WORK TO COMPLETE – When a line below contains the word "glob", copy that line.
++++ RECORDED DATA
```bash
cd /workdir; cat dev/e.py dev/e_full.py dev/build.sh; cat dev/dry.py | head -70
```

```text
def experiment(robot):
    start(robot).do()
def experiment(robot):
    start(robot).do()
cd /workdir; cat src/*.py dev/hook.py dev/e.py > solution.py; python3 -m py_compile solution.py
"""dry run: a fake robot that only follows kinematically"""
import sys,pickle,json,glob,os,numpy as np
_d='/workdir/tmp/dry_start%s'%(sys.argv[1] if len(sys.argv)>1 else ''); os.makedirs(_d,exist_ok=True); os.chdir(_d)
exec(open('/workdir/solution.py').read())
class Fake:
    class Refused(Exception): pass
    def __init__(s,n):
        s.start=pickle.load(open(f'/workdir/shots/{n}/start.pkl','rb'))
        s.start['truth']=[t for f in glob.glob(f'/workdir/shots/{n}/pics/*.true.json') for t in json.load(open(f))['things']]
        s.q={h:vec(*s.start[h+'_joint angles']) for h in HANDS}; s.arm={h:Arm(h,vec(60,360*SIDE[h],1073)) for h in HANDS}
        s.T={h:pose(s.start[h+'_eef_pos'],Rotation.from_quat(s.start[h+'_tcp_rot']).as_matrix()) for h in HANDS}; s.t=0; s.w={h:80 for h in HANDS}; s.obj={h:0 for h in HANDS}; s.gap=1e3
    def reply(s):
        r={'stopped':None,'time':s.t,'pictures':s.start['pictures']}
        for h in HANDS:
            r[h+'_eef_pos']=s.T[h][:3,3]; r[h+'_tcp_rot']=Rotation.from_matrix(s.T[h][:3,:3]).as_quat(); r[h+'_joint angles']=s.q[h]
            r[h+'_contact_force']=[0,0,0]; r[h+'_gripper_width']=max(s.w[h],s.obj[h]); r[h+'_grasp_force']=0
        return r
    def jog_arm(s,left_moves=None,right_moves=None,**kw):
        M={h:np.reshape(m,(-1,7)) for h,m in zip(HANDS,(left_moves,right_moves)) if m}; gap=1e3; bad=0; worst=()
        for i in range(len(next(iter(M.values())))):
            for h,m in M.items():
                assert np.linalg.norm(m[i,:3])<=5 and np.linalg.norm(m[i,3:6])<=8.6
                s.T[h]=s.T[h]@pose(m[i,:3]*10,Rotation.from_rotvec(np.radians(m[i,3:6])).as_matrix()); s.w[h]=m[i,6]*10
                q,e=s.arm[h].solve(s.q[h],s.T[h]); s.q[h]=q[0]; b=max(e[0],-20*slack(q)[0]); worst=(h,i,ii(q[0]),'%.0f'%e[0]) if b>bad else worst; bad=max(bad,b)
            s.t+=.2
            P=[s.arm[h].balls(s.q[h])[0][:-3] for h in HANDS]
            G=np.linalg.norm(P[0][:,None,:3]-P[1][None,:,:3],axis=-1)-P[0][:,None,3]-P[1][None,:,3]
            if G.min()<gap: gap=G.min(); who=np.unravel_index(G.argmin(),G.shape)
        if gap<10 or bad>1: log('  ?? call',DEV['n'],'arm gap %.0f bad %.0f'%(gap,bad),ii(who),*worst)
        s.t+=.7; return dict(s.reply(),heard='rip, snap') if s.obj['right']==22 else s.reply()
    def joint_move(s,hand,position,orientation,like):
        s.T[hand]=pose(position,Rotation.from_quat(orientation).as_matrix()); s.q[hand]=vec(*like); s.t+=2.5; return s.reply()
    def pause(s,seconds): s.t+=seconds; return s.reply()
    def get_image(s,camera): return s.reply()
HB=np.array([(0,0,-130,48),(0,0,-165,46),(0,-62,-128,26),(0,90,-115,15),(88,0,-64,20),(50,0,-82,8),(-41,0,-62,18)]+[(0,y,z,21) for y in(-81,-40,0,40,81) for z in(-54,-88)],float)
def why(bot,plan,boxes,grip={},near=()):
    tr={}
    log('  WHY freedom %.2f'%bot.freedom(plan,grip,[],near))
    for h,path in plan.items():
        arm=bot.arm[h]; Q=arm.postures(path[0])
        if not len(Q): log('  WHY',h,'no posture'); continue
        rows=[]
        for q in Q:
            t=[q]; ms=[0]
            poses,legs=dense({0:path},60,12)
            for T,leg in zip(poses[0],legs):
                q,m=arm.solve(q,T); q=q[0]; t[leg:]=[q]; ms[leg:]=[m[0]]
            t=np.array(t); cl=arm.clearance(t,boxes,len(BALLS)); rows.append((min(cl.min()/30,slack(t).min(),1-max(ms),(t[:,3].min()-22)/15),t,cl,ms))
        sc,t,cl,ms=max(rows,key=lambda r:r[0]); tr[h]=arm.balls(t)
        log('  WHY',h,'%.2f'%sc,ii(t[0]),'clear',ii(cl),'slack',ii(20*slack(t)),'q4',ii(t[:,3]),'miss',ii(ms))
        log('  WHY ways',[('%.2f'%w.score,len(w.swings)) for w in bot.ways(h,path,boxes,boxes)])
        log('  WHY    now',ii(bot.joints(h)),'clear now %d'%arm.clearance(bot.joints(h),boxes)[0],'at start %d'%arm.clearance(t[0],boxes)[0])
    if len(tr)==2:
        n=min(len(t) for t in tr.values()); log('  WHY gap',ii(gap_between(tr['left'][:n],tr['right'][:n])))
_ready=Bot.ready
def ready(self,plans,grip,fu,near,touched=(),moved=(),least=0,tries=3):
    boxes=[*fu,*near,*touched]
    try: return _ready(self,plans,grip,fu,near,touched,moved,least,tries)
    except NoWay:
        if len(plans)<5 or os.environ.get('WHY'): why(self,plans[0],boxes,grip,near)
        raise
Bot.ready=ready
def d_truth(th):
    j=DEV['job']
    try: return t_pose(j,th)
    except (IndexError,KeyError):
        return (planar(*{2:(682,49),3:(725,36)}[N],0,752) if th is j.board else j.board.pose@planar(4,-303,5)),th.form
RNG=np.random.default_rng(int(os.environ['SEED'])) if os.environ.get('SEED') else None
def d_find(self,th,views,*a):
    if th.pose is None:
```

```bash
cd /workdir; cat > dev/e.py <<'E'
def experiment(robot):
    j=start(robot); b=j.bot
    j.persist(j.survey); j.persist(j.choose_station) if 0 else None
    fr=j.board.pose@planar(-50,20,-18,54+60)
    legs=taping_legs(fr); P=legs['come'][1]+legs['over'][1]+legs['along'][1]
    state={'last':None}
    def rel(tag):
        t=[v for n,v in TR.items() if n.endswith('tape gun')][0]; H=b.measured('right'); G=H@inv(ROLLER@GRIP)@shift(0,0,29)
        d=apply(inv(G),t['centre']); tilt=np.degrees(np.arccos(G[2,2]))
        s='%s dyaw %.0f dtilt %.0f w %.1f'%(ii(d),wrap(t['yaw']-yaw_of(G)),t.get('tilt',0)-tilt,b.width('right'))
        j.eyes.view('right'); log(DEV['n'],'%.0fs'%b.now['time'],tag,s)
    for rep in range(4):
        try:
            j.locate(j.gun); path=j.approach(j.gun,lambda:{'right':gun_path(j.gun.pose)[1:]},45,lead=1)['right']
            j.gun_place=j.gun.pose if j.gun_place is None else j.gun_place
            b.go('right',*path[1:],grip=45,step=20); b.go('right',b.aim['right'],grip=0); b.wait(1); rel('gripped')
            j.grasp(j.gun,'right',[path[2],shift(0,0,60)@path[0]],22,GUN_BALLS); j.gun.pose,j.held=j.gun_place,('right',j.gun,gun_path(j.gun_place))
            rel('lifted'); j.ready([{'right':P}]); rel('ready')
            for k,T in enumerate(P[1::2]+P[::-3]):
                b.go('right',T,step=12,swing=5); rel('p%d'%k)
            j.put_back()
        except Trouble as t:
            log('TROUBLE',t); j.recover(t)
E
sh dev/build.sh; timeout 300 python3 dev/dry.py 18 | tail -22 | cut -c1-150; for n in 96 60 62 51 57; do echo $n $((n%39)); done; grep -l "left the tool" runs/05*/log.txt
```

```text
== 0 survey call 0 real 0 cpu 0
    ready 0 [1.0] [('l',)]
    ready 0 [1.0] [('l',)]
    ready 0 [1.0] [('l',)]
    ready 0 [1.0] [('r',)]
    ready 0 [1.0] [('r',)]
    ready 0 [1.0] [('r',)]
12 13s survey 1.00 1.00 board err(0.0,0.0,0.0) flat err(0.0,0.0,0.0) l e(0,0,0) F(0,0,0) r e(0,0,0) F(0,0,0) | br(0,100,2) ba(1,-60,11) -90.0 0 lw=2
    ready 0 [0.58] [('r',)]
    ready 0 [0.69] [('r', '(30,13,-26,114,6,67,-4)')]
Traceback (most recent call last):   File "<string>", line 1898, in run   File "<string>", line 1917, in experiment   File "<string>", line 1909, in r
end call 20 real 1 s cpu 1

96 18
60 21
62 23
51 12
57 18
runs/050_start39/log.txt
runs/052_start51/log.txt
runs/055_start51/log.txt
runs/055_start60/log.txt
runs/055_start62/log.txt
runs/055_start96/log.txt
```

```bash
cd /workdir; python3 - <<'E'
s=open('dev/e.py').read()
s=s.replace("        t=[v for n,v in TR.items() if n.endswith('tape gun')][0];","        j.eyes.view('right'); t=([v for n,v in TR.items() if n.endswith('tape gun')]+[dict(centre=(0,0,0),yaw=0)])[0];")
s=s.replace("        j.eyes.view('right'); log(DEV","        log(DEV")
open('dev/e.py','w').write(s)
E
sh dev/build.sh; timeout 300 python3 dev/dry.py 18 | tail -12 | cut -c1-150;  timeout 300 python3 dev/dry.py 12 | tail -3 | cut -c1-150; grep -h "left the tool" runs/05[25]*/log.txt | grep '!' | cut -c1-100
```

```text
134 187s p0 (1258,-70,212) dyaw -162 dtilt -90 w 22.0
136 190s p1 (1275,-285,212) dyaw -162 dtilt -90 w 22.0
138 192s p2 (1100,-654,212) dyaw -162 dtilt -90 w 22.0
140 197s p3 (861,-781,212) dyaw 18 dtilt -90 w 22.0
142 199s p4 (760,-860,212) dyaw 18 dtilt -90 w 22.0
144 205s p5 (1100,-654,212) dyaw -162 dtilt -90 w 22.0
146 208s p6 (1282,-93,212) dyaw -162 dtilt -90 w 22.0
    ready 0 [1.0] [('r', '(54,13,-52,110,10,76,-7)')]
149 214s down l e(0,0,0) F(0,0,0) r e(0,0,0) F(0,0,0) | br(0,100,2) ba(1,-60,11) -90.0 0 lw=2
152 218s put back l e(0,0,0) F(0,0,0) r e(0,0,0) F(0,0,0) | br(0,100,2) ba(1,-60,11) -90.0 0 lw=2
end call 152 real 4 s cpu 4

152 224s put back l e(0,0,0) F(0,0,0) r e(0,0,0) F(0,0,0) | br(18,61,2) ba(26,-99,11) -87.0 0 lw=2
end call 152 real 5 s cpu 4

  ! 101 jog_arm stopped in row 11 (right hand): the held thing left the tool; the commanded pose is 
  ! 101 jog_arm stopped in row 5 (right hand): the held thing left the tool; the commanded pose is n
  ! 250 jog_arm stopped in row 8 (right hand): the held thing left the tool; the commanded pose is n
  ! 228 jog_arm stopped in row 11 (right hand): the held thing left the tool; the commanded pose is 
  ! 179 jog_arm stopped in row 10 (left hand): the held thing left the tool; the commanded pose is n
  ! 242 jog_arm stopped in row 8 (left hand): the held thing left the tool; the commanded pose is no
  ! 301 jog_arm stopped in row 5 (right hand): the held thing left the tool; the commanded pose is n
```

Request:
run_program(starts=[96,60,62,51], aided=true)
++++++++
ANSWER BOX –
import sys,pickle,json,glob,os,numpy as np
        s.start['truth']=[t for f in glob.glob(f'/workdir/shots/{n}/pics/*.true.json') for t in json.load(open(f))['things']]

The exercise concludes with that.